Demasiada plantilla en pcr

La cantidad de ADN total en una PCR tiene un efecto marcado en el resultado de un procedimiento de PCR. El uso de demasiado ADN total da como resultado ADN empaquetado en el espacio confinado del recipiente de reacción y puede provocar un cebado falso e incluso una síntesis deficiente de ADN debido a la difusión obstruida de grandes moléculas de polimerasa Taq.

  1. ¿Cuánta plantilla debo agregar a PCR??
  2. Demasiado cebador puede inhibir la PCR?
  3. ¿Qué puede hacer que falle una reacción de PCR??
  4. ¿Cuánto ADN es suficiente para la PCR??

¿Cuánta plantilla debo agregar a PCR??

Aunque en teoría, una molécula de la plantilla sería suficiente, típicamente se usan cantidades considerablemente mayores de ADN para una PCR clásica, por ejemplo, hasta 1 µg de ADN genómico de mamífero y tan solo 1 pg de ADN plasmídico (1).

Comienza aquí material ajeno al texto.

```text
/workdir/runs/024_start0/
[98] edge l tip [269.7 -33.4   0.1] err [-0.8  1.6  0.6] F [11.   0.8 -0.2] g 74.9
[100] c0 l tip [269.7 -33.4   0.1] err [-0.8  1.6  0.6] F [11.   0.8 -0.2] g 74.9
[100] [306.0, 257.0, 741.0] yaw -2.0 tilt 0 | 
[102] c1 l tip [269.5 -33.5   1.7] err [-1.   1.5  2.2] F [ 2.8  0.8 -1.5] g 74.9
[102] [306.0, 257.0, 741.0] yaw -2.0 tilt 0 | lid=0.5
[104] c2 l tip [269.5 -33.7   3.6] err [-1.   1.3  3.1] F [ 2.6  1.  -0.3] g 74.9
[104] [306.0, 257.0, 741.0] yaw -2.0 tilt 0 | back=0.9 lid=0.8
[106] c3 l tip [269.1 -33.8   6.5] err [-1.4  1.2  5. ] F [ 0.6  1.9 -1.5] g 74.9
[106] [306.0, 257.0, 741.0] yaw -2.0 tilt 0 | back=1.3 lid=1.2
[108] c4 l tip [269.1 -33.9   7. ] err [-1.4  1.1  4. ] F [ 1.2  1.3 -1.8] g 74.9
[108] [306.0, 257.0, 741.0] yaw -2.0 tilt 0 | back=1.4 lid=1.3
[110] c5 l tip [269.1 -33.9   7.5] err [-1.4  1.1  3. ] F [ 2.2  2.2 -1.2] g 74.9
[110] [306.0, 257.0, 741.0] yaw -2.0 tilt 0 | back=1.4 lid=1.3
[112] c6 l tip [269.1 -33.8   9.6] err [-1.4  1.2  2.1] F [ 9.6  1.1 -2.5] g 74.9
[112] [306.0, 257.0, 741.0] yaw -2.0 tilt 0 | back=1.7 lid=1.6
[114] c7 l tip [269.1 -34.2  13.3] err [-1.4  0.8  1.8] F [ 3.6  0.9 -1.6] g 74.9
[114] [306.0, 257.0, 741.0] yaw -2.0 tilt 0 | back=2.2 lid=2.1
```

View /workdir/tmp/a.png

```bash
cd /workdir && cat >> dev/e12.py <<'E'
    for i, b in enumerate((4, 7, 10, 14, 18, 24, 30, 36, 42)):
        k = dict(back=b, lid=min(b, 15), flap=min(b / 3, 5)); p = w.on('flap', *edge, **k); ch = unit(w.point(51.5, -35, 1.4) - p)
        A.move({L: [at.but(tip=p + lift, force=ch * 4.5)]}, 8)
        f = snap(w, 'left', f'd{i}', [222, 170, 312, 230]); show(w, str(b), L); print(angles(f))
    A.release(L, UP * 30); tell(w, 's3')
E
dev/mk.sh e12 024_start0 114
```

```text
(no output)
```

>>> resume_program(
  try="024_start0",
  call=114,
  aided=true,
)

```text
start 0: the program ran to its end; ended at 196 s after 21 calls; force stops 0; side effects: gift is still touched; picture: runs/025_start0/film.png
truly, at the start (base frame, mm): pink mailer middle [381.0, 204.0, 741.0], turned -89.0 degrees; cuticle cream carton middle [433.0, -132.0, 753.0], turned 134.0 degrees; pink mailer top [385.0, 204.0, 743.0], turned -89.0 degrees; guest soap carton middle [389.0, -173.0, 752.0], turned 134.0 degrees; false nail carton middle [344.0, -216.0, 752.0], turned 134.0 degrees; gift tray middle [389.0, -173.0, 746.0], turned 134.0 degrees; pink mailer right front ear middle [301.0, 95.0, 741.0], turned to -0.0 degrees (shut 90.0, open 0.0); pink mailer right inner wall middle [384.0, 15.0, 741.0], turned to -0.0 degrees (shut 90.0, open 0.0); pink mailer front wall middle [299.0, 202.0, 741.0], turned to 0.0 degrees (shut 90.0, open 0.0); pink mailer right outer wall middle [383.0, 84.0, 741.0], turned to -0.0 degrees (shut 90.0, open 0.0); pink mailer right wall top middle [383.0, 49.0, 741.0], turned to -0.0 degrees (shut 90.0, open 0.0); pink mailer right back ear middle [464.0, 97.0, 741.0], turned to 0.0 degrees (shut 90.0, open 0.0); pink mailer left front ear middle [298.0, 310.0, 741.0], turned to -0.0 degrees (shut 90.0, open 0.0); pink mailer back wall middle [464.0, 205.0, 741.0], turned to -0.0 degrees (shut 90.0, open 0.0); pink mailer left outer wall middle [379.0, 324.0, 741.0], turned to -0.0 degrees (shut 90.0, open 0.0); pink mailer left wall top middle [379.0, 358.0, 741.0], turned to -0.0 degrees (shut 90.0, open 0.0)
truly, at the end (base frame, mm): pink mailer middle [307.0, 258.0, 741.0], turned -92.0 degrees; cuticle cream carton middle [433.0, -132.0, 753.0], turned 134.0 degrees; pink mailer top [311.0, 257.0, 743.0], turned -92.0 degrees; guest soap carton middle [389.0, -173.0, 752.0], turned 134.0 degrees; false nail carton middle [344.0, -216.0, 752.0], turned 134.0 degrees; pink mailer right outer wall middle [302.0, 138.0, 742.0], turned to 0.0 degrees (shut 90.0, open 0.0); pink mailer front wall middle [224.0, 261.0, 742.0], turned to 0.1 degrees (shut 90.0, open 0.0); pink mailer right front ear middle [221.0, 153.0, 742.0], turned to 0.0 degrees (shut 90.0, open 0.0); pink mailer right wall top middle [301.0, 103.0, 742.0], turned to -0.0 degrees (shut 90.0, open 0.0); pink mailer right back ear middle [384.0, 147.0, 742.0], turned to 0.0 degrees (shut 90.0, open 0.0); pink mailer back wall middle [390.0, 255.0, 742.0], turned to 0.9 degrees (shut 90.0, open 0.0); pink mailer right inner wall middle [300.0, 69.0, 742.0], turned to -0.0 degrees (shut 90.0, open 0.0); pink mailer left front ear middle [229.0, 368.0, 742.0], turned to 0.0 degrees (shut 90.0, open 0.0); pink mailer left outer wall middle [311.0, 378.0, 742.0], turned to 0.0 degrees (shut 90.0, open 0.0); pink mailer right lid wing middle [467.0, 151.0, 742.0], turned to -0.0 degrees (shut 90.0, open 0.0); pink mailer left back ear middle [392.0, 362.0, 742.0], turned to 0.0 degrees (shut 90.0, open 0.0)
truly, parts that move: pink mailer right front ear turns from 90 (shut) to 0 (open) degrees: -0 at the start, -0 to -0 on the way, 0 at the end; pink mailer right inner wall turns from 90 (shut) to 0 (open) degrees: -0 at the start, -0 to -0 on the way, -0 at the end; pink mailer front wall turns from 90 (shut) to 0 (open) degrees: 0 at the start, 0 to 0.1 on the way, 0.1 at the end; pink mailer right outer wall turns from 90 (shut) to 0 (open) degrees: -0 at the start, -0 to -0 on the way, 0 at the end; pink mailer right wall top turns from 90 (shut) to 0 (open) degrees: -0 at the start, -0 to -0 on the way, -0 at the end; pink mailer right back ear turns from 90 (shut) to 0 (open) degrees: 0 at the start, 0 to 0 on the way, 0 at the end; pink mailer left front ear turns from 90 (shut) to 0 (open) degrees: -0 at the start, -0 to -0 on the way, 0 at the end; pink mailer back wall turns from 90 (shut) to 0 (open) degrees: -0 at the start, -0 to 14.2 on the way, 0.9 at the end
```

Demasiado cebador puede inhibir la PCR?

Los contaminantes en la mezcla de dNTP pueden provocar una amplificación incompleta o incorrecta o una inhibición de la PCR. Utilice dNTP de alta calidad. El uso de una concentración excesiva de cebadores puede aumentar la posibilidad de que los cebadores se unan de manera inespecífica a sitios no deseados en la plantilla o entre sí.

¿Qué puede hacer que falle una reacción de PCR??

Olvidar solo un componente de la reacción de PCR, ya sea la ADN polimerasa, los cebadores o incluso la plantilla de ADN, resultará en una reacción fallida. La solución más simple es repetir la reacción. ... Si aún no hay producto de PCR después de esto, es probable que haya algo más que obstaculice su reacción.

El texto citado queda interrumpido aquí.